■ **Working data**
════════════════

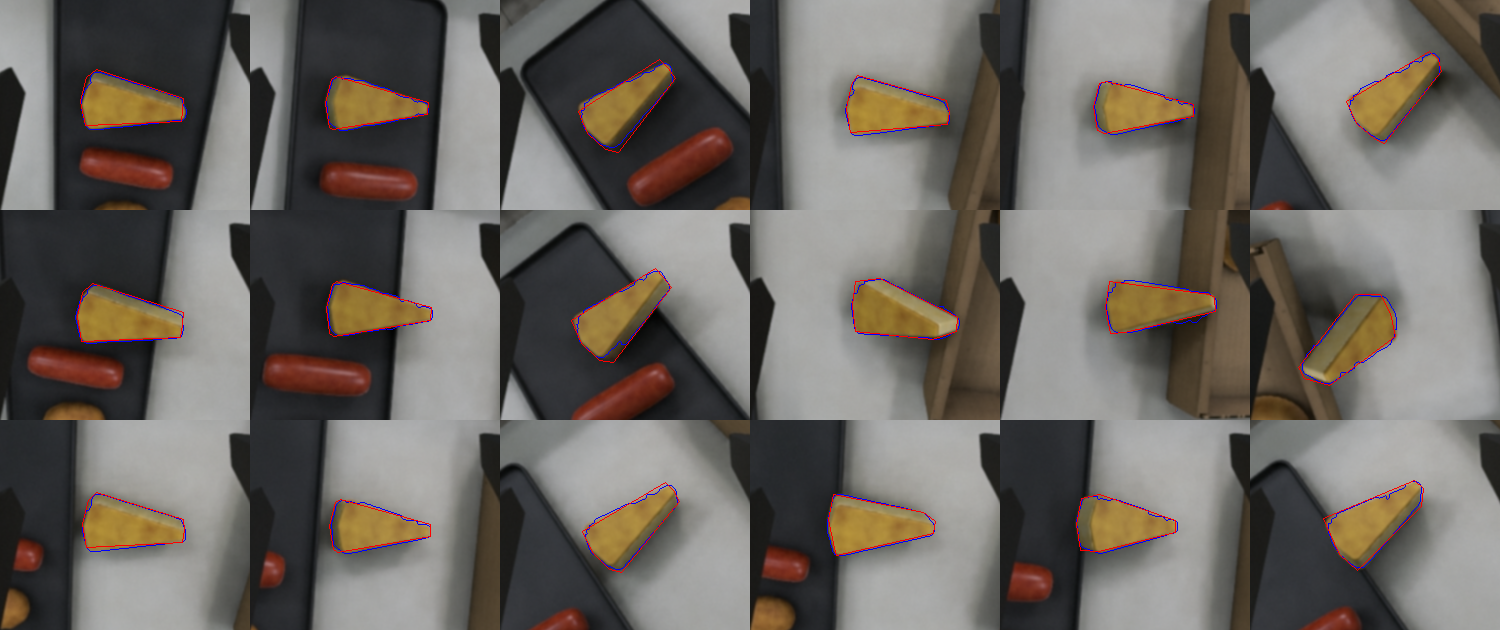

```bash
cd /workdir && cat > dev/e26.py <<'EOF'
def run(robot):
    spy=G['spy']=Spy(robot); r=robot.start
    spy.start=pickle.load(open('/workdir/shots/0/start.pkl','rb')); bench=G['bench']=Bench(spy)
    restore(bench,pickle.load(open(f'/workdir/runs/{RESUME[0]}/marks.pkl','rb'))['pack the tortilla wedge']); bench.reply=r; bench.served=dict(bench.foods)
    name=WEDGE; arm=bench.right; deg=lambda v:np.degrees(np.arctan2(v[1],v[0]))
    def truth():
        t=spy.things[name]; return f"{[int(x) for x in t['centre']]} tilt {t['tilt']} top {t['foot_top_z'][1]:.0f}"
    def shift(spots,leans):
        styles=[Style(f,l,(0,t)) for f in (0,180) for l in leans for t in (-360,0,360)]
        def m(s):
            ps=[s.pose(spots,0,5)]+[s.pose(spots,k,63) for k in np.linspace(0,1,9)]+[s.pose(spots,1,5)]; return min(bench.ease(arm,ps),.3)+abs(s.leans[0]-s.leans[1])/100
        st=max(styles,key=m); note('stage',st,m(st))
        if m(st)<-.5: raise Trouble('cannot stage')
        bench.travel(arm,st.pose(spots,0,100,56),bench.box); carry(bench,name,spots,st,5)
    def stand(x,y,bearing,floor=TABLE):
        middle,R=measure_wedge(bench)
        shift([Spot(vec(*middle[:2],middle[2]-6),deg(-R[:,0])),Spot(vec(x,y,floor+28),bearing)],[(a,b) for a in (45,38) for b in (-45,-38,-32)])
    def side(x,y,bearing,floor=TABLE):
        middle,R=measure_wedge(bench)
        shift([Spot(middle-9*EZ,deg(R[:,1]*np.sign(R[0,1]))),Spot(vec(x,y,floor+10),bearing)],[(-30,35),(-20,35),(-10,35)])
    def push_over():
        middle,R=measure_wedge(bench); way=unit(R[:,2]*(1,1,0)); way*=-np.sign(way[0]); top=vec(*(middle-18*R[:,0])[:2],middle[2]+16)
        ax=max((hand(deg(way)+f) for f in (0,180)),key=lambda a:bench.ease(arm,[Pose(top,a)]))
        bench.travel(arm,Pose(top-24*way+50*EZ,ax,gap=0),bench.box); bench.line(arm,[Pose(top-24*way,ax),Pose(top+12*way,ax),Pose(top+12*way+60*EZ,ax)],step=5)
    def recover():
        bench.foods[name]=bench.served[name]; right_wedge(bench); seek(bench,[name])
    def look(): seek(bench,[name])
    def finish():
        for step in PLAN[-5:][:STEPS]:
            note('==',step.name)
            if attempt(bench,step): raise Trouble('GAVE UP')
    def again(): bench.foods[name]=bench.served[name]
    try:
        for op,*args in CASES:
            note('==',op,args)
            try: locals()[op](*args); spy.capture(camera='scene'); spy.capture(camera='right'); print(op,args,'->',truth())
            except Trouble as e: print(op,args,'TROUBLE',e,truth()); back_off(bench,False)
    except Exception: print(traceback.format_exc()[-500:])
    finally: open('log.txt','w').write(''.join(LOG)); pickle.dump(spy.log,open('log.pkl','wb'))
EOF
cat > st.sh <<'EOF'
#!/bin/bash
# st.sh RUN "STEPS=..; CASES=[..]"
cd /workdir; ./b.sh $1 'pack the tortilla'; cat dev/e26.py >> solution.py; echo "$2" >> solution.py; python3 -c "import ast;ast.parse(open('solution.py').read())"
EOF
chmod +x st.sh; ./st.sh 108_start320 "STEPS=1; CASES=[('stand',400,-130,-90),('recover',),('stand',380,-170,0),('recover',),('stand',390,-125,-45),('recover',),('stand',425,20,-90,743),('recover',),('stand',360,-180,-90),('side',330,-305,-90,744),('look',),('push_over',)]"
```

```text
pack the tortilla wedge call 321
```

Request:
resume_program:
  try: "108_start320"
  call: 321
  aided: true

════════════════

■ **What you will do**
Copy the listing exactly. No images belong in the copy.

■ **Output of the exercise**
```bash
cd /workdir && cat > dev/e26.py <<'EOF'
def run(robot):
    spy=G['spy']=Spy(robot); r=robot.start
    spy.start=pickle.load(open('/workdir/shots/0/start.pkl','rb')); bench=G['bench']=Bench(spy)
    restore(bench,pickle.load(open(f'/workdir/runs/{RESUME[0]}/marks.pkl','rb'))['pack the tortilla wedge']); bench.reply=r; bench.served=dict(bench.foods)
    name=WEDGE; arm=bench.right; deg=lambda v:np.degrees(np.arctan2(v[1],v[0]))
    def truth():
        t=spy.things[name]; return f"{[int(x) for x in t['centre']]} tilt {t['tilt']} top {t['foot_top_z'][1]:.0f}"
    def shift(spots,leans):
        styles=[Style(f,l,(0,t)) for f in (0,180) for l in leans for t in (-360,0,360)]
        def m(s):
            ps=[s.pose(spots,0,5)]+[s.pose(spots,k,63) for k in np.linspace(0,1,9)]+[s.pose(spots,1,5)]; return min(bench.ease(arm,ps),.3)+abs(s.leans[0]-s.leans[1])/100
        st=max(styles,key=m); note('stage',st,m(st))
        if m(st)<-.5: raise Trouble('cannot stage')
        bench.travel(arm,st.pose(spots,0,100,56),bench.box); carry(bench,name,spots,st,5)
    def stand(x,y,bearing,floor=TABLE):
        middle,R=measure_wedge(bench)
        shift([Spot(vec(*middle[:2],middle[2]-6),deg(-R[:,0])),Spot(vec(x,y,floor+28),bearing)],[(a,b) for a in (45,38) for b in (-45,-38,-32)])
    def side(x,y,bearing,floor=TABLE):
        middle,R=measure_wedge(bench)
        shift([Spot(middle-9*EZ,deg(R[:,1]*np.sign(R[0,1]))),Spot(vec(x,y,floor+10),bearing)],[(-30,35),(-20,35),(-10,35)])
    def push_over():
        middle,R=measure_wedge(bench); way=unit(R[:,2]*(1,1,0)); way*=-np.sign(way[0]); top=vec(*(middle-18*R[:,0])[:2],middle[2]+16)
        ax=max((hand(deg(way)+f) for f in (0,180)),key=lambda a:bench.ease(arm,[Pose(top,a)]))
        bench.travel(arm,Pose(top-24*way+50*EZ,ax,gap=0),bench.box); bench.line(arm,[Pose(top-24*way,ax),Pose(top+12*way,ax),Pose(top+12*way+60*EZ,ax)],step=5)
    def recover():
        bench.foods[name]=bench.served[name]; right_wedge(bench); seek(bench,[name])
    def look(): seek(bench,[name])
    def finish():
        for step in PLAN[-5:][:STEPS]:
            note('==',step.name)
            if attempt(bench,step): raise Trouble('GAVE UP')
    def again(): bench.foods[name]=bench.served[name]
    try:
        for op,*args in CASES:
            note('==',op,args)
            try: locals()[op](*args); spy.capture(camera='scene'); spy.capture(camera='right'); print(op,args,'->',truth())
            except Trouble as e: print(op,args,'TROUBLE',e,truth()); back_off(bench,False)
    except Exception: print(traceback.format_exc()[-500:])
    finally: open('log.txt','w').write(''.join(LOG)); pickle.dump(spy.log,open('log.pkl','wb'))
EOF
cat > st.sh <<'EOF'
#!/bin/bash
# st.sh RUN "STEPS=..; CASES=[..]"
cd /workdir; ./b.sh $1 'pack the tortilla'; cat dev/e26.py >> solution.py; echo "$2" >> solution.py; python3 -c "import ast;ast.parse(open('solution.py').read())"
EOF
chmod +x st.sh; ./st.sh 108_start320 "STEPS=1; CASES=[('stand',400,-130,-90),('recover',),('stand',380,-170,0),('recover',),('stand',390,-125,-45),('recover',),('stand',425,20,-90,743),('recover',),('stand',360,-180,-90),('side',330,-305,-90,744),('look',),('push_over',)]"
```

```text
pack the tortilla wedge call 321
```

Request:
resume_program:
  try: "108_start320"
  call: 321
  aided: true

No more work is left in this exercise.